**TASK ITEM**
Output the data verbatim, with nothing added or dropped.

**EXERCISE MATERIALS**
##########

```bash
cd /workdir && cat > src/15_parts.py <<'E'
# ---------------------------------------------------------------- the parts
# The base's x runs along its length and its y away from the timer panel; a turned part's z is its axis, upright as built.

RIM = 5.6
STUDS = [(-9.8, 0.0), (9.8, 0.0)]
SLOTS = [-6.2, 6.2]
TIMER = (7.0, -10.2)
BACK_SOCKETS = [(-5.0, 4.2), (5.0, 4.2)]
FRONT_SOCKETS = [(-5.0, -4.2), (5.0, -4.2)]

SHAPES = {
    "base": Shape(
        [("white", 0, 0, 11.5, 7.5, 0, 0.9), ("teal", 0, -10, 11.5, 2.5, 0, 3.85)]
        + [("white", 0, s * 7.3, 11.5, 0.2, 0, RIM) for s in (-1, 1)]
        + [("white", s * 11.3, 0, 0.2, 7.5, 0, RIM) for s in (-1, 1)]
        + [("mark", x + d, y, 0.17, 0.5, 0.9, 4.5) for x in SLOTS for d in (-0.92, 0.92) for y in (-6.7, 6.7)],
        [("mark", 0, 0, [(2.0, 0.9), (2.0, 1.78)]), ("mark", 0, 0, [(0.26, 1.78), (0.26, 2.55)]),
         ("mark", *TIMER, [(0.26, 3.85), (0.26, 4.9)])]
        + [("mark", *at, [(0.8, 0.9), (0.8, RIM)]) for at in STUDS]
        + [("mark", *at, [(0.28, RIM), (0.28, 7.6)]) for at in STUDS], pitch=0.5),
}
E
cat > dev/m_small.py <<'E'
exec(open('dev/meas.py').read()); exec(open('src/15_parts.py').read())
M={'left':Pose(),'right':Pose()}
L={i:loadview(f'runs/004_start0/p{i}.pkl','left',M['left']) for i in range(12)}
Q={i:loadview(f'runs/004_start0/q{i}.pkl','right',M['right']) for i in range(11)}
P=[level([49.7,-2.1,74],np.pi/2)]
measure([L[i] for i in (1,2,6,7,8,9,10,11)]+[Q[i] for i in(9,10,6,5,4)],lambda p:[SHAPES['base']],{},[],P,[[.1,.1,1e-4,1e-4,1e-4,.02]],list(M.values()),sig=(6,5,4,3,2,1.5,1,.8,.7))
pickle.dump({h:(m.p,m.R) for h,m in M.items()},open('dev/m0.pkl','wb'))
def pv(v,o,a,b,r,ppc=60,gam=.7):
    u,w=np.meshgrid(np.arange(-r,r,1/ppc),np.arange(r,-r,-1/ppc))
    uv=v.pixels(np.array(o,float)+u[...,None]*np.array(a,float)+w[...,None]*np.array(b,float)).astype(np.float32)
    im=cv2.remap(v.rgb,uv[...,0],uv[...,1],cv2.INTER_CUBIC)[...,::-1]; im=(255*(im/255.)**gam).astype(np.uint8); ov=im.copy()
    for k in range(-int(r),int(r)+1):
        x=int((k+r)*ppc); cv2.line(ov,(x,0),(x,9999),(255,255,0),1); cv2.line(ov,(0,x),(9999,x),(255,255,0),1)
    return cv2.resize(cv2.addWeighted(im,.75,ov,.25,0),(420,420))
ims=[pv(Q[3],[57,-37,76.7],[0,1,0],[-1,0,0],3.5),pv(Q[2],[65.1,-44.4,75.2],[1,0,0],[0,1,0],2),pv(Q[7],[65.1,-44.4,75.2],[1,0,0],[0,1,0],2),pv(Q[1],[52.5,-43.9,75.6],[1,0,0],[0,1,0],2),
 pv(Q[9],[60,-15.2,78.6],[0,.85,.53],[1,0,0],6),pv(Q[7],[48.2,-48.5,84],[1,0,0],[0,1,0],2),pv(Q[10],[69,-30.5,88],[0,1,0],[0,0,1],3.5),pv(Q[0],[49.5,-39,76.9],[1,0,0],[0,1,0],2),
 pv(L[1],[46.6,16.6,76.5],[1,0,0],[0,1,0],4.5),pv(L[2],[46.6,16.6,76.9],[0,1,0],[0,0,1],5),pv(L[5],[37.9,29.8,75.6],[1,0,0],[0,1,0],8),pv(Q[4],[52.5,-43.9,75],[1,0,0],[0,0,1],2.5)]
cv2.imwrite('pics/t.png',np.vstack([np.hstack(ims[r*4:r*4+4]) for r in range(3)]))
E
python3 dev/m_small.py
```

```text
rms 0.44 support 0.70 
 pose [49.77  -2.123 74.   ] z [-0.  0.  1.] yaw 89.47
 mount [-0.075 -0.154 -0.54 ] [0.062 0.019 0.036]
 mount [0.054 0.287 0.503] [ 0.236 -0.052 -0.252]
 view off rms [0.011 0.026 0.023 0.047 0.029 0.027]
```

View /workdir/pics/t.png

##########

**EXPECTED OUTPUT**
```bash
cd /workdir && cat > src/15_parts.py <<'E'
# ---------------------------------------------------------------- the parts
# The base's x runs along its length and its y away from the timer panel; a turned part's z is its axis, upright as built.

RIM = 5.6
STUDS = [(-9.8, 0.0), (9.8, 0.0)]
SLOTS = [-6.2, 6.2]
TIMER = (7.0, -10.2)
BACK_SOCKETS = [(-5.0, 4.2), (5.0, 4.2)]
FRONT_SOCKETS = [(-5.0, -4.2), (5.0, -4.2)]

SHAPES = {
    "base": Shape(
        [("white", 0, 0, 11.5, 7.5, 0, 0.9), ("teal", 0, -10, 11.5, 2.5, 0, 3.85)]
        + [("white", 0, s * 7.3, 11.5, 0.2, 0, RIM) for s in (-1, 1)]
        + [("white", s * 11.3, 0, 0.2, 7.5, 0, RIM) for s in (-1, 1)]
        + [("mark", x + d, y, 0.17, 0.5, 0.9, 4.5) for x in SLOTS for d in (-0.92, 0.92) for y in (-6.7, 6.7)],
        [("mark", 0, 0, [(2.0, 0.9), (2.0, 1.78)]), ("mark", 0, 0, [(0.26, 1.78), (0.26, 2.55)]),
         ("mark", *TIMER, [(0.26, 3.85), (0.26, 4.9)])]
        + [("mark", *at, [(0.8, 0.9), (0.8, RIM)]) for at in STUDS]
        + [("mark", *at, [(0.28, RIM), (0.28, 7.6)]) for at in STUDS], pitch=0.5),
}
E
cat > dev/m_small.py <<'E'
exec(open('dev/meas.py').read()); exec(open('src/15_parts.py').read())
M={'left':Pose(),'right':Pose()}
L={i:loadview(f'runs/004_start0/p{i}.pkl','left',M['left']) for i in range(12)}
Q={i:loadview(f'runs/004_start0/q{i}.pkl','right',M['right']) for i in range(11)}
P=[level([49.7,-2.1,74],np.pi/2)]
measure([L[i] for i in (1,2,6,7,8,9,10,11)]+[Q[i] for i in(9,10,6,5,4)],lambda p:[SHAPES['base']],{},[],P,[[.1,.1,1e-4,1e-4,1e-4,.02]],list(M.values()),sig=(6,5,4,3,2,1.5,1,.8,.7))
pickle.dump({h:(m.p,m.R) for h,m in M.items()},open('dev/m0.pkl','wb'))
def pv(v,o,a,b,r,ppc=60,gam=.7):
    u,w=np.meshgrid(np.arange(-r,r,1/ppc),np.arange(r,-r,-1/ppc))
    uv=v.pixels(np.array(o,float)+u[...,None]*np.array(a,float)+w[...,None]*np.array(b,float)).astype(np.float32)
    im=cv2.remap(v.rgb,uv[...,0],uv[...,1],cv2.INTER_CUBIC)[...,::-1]; im=(255*(im/255.)**gam).astype(np.uint8); ov=im.copy()
    for k in range(-int(r),int(r)+1):
        x=int((k+r)*ppc); cv2.line(ov,(x,0),(x,9999),(255,255,0),1); cv2.line(ov,(0,x),(9999,x),(255,255,0),1)
    return cv2.resize(cv2.addWeighted(im,.75,ov,.25,0),(420,420))
ims=[pv(Q[3],[57,-37,76.7],[0,1,0],[-1,0,0],3.5),pv(Q[2],[65.1,-44.4,75.2],[1,0,0],[0,1,0],2),pv(Q[7],[65.1,-44.4,75.2],[1,0,0],[0,1,0],2),pv(Q[1],[52.5,-43.9,75.6],[1,0,0],[0,1,0],2),
 pv(Q[9],[60,-15.2,78.6],[0,.85,.53],[1,0,0],6),pv(Q[7],[48.2,-48.5,84],[1,0,0],[0,1,0],2),pv(Q[10],[69,-30.5,88],[0,1,0],[0,0,1],3.5),pv(Q[0],[49.5,-39,76.9],[1,0,0],[0,1,0],2),
 pv(L[1],[46.6,16.6,76.5],[1,0,0],[0,1,0],4.5),pv(L[2],[46.6,16.6,76.9],[0,1,0],[0,0,1],5),pv(L[5],[37.9,29.8,75.6],[1,0,0],[0,1,0],8),pv(Q[4],[52.5,-43.9,75],[1,0,0],[0,0,1],2.5)]
cv2.imwrite('pics/t.png',np.vstack([np.hstack(ims[r*4:r*4+4]) for r in range(3)]))
E
python3 dev/m_small.py
```

```text
rms 0.44 support 0.70 
 pose [49.77  -2.123 74.   ] z [-0.  0.  1.] yaw 89.47
 mount [-0.075 -0.154 -0.54 ] [0.062 0.019 0.036]
 mount [0.054 0.287 0.503] [ 0.236 -0.052 -0.252]
 view off rms [0.011 0.026 0.023 0.047 0.029 0.027]
```

View /workdir/pics/t.png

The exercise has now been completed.